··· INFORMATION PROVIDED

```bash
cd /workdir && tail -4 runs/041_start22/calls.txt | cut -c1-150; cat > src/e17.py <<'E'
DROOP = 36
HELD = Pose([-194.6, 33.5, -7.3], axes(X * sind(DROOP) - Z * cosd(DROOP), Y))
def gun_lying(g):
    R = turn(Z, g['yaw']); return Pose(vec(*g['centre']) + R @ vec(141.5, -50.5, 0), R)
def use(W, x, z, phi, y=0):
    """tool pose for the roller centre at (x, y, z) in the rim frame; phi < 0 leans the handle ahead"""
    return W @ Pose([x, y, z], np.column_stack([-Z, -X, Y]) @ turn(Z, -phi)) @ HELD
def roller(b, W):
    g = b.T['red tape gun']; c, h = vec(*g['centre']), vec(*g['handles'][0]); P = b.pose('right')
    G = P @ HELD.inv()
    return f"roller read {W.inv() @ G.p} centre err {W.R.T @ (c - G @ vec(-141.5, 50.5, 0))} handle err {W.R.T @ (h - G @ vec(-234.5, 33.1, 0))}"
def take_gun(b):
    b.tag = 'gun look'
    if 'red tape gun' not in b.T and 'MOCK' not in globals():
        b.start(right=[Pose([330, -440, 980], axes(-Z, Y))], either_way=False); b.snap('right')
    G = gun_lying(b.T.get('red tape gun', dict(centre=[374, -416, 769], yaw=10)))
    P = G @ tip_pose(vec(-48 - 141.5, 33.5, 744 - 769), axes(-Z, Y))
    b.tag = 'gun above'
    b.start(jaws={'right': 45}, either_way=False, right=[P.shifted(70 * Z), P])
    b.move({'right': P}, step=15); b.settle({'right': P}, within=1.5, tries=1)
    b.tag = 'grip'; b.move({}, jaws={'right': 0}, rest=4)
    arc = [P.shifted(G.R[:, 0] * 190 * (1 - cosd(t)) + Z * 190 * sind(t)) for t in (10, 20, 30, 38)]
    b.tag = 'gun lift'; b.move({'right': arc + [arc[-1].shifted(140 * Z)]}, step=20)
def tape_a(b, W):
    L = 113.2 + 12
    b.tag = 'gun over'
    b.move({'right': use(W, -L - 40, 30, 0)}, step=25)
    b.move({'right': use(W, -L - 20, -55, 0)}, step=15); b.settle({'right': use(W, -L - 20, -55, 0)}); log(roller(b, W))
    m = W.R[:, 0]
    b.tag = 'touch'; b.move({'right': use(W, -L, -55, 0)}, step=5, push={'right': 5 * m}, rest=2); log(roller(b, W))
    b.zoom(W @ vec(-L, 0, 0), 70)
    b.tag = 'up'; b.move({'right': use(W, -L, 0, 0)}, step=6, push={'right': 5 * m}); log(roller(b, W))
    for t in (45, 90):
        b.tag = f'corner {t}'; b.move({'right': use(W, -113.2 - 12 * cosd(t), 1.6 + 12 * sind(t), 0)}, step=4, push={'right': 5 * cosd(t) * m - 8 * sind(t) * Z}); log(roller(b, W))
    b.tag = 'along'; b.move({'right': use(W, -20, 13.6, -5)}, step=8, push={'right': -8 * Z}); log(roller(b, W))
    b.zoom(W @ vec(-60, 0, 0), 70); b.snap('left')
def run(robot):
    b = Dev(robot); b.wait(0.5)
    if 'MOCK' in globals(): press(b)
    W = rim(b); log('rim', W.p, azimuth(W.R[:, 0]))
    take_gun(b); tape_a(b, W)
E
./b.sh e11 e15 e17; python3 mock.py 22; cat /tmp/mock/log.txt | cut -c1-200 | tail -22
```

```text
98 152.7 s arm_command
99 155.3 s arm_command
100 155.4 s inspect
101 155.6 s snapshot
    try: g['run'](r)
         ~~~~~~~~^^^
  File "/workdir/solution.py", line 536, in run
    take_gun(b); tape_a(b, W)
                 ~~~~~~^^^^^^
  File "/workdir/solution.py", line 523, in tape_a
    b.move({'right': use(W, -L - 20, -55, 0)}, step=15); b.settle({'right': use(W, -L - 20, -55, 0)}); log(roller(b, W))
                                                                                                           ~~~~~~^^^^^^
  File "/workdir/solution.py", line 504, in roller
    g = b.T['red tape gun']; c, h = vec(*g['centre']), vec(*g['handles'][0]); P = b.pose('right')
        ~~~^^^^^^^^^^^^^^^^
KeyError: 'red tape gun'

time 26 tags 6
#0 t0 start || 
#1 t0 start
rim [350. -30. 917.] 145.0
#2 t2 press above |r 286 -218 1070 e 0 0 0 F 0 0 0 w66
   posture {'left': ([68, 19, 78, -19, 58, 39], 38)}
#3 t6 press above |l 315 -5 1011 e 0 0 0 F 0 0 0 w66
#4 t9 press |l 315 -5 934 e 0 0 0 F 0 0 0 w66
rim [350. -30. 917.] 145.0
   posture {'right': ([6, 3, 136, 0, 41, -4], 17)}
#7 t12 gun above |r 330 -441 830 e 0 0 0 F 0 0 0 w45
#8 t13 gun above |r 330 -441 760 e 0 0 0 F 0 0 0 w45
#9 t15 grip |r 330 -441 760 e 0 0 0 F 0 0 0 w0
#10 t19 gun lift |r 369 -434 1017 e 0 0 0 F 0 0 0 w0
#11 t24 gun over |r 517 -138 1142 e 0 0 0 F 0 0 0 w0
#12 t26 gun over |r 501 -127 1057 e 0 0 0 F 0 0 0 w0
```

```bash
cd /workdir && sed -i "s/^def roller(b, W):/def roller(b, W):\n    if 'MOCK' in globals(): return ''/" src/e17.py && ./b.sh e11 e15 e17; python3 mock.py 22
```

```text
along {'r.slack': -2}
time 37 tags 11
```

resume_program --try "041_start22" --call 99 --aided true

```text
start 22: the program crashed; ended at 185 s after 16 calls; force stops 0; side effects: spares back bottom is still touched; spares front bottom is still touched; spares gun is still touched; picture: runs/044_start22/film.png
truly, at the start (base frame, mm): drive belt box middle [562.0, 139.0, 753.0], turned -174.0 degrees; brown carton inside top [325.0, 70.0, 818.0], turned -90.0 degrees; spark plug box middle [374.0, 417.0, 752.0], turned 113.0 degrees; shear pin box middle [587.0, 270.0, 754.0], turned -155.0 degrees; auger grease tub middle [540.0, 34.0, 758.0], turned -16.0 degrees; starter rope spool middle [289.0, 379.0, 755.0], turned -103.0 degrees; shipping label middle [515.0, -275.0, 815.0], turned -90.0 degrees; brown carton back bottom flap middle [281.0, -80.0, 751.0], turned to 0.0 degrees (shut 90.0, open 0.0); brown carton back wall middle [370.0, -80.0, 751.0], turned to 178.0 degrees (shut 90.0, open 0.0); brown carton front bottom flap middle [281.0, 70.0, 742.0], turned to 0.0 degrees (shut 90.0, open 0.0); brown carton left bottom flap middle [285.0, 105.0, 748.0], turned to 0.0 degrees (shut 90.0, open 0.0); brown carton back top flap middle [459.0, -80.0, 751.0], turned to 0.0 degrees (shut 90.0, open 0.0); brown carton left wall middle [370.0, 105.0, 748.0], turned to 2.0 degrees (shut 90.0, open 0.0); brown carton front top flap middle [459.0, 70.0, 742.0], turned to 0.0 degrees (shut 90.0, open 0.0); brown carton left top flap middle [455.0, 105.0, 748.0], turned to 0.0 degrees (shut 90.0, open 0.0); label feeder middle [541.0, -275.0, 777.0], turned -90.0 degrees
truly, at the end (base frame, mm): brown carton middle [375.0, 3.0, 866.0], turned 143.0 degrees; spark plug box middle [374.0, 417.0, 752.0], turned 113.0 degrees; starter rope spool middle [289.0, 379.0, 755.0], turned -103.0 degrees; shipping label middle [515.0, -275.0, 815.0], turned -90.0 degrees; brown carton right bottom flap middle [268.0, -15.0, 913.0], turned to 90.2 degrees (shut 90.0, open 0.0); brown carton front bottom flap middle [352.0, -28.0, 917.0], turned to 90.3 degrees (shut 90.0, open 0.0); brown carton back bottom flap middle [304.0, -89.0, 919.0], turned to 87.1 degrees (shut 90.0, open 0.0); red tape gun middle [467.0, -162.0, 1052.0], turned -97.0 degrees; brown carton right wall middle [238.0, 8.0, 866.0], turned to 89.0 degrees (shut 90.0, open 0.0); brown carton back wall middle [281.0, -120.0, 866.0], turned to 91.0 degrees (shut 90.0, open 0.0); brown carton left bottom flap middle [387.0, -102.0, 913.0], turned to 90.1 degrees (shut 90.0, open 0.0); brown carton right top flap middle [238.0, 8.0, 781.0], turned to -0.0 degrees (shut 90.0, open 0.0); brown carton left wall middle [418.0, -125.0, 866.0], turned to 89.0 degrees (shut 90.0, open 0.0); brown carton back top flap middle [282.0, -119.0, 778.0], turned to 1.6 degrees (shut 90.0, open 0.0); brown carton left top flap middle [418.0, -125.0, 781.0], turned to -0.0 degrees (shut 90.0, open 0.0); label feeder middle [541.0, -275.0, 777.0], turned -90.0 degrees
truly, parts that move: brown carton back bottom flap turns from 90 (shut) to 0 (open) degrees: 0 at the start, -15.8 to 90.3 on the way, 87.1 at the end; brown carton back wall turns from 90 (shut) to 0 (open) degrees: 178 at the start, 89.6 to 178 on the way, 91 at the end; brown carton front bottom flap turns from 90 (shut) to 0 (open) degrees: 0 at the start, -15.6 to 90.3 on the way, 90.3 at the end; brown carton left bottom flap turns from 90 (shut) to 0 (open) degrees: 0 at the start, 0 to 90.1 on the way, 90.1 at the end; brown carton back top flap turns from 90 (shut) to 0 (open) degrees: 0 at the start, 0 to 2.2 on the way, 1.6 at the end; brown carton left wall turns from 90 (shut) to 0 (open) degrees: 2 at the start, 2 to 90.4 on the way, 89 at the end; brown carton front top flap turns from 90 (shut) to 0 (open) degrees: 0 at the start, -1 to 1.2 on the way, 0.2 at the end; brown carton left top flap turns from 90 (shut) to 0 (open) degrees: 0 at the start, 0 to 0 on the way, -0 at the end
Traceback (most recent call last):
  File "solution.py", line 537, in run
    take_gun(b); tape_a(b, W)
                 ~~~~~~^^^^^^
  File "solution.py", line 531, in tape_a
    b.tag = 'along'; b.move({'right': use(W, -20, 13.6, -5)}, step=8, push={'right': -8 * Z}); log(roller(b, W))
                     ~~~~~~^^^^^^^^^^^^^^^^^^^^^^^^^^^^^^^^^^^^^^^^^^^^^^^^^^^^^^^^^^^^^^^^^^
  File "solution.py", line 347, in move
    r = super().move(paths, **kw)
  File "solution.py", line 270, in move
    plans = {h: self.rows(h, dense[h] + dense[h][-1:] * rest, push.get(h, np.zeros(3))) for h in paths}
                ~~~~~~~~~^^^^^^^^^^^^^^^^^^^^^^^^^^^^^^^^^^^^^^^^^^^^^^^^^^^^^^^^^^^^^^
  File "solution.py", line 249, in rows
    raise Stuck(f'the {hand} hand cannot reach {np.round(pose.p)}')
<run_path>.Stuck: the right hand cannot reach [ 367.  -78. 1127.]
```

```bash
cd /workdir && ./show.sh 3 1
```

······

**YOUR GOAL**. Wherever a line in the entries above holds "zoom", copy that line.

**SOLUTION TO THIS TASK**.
    b.zoom(W @ vec(-L, 0, 0), 70)
    b.zoom(W @ vec(-60, 0, 0), 70); b.snap('left')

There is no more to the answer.